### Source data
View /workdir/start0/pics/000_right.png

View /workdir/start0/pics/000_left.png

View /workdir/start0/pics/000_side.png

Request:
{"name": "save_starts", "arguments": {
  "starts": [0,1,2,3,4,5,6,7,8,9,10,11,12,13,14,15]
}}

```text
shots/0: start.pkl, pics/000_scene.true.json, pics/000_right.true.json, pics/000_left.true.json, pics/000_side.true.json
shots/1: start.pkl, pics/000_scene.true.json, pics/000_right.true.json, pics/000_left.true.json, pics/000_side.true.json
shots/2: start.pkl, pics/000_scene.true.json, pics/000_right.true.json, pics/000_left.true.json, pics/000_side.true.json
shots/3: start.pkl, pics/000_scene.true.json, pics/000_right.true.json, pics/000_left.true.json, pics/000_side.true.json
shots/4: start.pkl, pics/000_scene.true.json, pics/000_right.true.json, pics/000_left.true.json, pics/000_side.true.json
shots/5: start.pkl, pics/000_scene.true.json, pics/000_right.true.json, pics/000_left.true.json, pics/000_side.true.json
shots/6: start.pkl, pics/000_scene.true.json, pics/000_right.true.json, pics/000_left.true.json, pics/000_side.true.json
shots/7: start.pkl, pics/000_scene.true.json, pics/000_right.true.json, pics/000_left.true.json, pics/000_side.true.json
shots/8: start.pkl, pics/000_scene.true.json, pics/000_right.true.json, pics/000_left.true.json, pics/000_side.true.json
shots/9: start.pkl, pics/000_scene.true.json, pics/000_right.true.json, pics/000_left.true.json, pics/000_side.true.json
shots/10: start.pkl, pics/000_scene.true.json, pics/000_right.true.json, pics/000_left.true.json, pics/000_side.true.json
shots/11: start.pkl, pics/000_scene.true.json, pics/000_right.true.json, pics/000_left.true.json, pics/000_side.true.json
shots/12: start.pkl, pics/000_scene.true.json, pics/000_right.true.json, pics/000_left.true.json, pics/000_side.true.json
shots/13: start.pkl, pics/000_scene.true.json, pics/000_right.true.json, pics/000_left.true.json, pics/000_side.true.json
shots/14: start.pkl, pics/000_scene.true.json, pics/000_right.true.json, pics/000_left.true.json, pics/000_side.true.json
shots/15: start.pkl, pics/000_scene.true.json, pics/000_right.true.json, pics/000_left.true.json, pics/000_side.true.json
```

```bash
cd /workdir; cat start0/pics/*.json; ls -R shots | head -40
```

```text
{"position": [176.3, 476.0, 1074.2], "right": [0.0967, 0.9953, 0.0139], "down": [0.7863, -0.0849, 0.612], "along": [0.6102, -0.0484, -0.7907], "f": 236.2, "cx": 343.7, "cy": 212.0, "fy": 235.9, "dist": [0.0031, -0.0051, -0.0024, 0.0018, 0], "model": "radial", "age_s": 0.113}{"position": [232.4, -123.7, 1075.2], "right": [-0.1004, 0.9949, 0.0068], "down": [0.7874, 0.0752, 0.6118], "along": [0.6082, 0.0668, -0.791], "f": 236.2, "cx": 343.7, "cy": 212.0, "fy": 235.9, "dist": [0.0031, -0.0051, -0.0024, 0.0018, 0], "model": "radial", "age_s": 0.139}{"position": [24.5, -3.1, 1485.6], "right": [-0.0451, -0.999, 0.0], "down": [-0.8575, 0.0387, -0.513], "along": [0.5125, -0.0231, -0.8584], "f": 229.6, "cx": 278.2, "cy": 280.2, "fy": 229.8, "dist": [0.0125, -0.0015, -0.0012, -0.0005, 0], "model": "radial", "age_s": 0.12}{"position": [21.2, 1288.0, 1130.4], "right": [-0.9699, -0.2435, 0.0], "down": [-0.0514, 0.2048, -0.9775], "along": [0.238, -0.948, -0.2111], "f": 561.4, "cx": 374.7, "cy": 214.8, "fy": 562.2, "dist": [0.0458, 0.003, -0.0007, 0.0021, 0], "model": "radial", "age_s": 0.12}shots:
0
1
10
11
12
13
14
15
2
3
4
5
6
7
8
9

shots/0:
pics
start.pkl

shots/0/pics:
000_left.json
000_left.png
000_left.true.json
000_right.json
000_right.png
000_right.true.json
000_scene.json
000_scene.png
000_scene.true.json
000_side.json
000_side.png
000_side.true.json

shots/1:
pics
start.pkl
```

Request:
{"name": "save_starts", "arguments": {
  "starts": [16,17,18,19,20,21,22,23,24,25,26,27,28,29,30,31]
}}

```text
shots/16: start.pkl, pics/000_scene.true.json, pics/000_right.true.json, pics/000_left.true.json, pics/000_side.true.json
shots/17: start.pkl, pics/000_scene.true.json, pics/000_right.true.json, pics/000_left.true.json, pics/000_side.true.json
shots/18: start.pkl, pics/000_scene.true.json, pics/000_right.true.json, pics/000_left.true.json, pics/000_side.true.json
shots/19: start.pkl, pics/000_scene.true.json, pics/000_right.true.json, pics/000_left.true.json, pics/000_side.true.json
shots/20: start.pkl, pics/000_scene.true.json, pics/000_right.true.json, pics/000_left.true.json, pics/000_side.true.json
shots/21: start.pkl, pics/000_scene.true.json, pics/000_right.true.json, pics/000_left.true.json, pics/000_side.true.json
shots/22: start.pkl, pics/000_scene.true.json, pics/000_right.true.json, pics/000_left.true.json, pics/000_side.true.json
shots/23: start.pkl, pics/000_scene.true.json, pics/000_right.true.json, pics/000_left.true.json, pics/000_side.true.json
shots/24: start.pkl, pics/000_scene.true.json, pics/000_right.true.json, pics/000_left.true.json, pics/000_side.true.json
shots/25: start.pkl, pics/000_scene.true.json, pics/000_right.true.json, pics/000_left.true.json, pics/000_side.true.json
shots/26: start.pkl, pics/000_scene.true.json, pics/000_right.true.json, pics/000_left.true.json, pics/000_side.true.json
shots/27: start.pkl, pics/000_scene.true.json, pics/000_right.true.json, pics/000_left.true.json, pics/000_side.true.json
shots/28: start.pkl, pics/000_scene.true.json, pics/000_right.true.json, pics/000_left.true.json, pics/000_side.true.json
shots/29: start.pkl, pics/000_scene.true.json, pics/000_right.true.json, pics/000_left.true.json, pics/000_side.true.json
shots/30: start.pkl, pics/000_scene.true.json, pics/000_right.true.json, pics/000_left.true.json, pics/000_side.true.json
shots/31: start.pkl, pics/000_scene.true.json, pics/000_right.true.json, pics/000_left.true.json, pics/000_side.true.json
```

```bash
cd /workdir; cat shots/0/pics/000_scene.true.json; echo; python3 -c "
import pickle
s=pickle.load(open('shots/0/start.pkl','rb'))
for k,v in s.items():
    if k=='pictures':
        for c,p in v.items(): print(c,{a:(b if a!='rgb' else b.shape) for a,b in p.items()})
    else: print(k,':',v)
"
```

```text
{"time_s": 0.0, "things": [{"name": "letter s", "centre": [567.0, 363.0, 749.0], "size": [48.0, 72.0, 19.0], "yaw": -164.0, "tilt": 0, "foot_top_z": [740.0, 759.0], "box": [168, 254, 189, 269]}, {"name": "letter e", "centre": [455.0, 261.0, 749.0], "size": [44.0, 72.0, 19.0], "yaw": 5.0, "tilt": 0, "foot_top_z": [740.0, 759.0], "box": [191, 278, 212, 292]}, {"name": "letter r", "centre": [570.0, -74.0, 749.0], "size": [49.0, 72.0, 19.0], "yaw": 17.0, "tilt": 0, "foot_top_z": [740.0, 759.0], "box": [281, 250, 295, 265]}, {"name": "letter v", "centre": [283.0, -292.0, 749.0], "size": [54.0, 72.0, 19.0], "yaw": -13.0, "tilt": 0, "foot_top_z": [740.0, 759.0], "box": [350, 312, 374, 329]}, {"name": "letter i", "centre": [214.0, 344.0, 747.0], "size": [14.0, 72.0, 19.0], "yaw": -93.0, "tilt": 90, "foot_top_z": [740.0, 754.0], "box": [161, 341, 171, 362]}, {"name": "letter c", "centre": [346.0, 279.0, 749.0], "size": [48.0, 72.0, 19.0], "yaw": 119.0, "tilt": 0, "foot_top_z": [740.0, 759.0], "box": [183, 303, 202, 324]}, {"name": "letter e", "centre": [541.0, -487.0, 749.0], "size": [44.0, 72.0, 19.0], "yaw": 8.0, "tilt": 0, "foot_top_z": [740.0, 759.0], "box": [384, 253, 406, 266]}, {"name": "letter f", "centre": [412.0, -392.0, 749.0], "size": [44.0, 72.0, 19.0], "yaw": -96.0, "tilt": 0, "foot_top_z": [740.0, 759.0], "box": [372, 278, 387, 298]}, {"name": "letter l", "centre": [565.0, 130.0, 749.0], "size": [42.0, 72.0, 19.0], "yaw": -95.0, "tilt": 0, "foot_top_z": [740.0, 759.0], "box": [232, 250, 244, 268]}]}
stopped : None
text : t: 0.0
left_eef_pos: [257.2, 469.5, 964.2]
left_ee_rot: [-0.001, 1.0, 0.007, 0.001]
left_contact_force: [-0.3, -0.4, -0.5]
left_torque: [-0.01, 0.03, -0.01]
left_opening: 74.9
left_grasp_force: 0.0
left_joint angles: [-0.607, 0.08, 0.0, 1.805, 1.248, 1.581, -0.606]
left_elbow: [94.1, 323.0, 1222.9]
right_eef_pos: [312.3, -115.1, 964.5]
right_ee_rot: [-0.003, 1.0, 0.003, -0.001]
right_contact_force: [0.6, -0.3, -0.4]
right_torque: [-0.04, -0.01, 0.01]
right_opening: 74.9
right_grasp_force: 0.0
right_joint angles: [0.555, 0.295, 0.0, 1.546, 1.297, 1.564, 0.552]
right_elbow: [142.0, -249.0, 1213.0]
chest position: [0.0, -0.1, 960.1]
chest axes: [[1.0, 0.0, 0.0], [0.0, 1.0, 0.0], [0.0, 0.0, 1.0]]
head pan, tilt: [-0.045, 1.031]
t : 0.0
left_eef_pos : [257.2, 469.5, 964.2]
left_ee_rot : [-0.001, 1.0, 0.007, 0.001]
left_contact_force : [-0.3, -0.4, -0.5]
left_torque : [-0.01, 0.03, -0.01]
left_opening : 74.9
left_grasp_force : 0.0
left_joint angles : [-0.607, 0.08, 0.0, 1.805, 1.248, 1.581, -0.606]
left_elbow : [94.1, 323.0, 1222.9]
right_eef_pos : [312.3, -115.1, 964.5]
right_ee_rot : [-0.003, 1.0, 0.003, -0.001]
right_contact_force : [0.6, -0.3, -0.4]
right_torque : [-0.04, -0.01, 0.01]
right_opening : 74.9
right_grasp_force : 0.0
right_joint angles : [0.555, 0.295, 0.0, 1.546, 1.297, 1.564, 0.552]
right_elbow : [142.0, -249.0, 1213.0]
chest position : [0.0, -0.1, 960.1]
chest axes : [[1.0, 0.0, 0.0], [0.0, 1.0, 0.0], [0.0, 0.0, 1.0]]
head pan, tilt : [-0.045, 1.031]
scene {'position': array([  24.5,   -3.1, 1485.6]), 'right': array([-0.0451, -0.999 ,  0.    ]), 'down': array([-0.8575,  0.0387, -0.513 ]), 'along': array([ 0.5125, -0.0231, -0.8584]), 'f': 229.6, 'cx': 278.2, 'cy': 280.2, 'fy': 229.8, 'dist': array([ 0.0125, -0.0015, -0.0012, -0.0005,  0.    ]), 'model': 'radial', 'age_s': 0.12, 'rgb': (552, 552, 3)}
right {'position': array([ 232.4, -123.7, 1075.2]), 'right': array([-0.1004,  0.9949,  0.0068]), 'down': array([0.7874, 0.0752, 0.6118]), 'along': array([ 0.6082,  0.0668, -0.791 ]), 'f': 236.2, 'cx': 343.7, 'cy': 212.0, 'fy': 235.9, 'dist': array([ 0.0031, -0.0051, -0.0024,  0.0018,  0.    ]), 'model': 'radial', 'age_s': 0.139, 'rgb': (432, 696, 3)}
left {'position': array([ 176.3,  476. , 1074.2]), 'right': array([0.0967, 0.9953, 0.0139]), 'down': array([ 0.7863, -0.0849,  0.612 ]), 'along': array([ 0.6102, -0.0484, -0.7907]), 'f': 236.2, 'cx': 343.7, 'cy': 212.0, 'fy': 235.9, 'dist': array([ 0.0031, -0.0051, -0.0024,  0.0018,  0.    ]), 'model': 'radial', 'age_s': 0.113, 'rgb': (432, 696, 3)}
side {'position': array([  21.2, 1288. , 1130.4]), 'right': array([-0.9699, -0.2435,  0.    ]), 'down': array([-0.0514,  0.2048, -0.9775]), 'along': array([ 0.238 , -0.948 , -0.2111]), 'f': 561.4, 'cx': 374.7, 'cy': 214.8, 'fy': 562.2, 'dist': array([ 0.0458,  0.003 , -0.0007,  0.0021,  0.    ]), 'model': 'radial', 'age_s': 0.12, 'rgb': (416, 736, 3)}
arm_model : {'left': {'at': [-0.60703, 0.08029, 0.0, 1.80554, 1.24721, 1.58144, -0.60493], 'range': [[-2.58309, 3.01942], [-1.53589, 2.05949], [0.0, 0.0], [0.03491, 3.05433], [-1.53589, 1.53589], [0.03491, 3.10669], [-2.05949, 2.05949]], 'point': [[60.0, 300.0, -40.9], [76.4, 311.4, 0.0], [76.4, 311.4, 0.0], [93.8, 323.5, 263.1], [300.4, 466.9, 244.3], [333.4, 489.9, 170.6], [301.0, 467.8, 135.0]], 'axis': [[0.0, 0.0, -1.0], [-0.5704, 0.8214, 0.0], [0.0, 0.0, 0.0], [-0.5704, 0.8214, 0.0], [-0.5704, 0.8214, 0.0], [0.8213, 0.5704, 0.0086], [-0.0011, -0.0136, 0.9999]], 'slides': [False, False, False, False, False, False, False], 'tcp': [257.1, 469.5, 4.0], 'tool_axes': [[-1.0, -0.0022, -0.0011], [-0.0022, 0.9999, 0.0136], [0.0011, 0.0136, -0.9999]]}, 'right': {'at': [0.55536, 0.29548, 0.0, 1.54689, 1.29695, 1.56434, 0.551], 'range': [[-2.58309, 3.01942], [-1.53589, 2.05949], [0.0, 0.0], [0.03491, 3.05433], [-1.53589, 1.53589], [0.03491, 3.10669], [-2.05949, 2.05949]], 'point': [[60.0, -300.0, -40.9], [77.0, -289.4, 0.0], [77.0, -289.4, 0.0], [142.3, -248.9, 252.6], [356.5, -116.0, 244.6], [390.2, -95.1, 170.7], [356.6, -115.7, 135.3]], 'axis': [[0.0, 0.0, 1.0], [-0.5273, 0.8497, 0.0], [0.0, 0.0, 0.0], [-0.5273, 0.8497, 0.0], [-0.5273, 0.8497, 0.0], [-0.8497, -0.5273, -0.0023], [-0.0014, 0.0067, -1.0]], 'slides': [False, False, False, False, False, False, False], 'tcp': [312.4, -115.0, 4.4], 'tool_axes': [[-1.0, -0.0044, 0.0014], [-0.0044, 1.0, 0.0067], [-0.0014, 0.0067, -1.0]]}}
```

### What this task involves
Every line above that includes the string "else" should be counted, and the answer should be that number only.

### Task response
2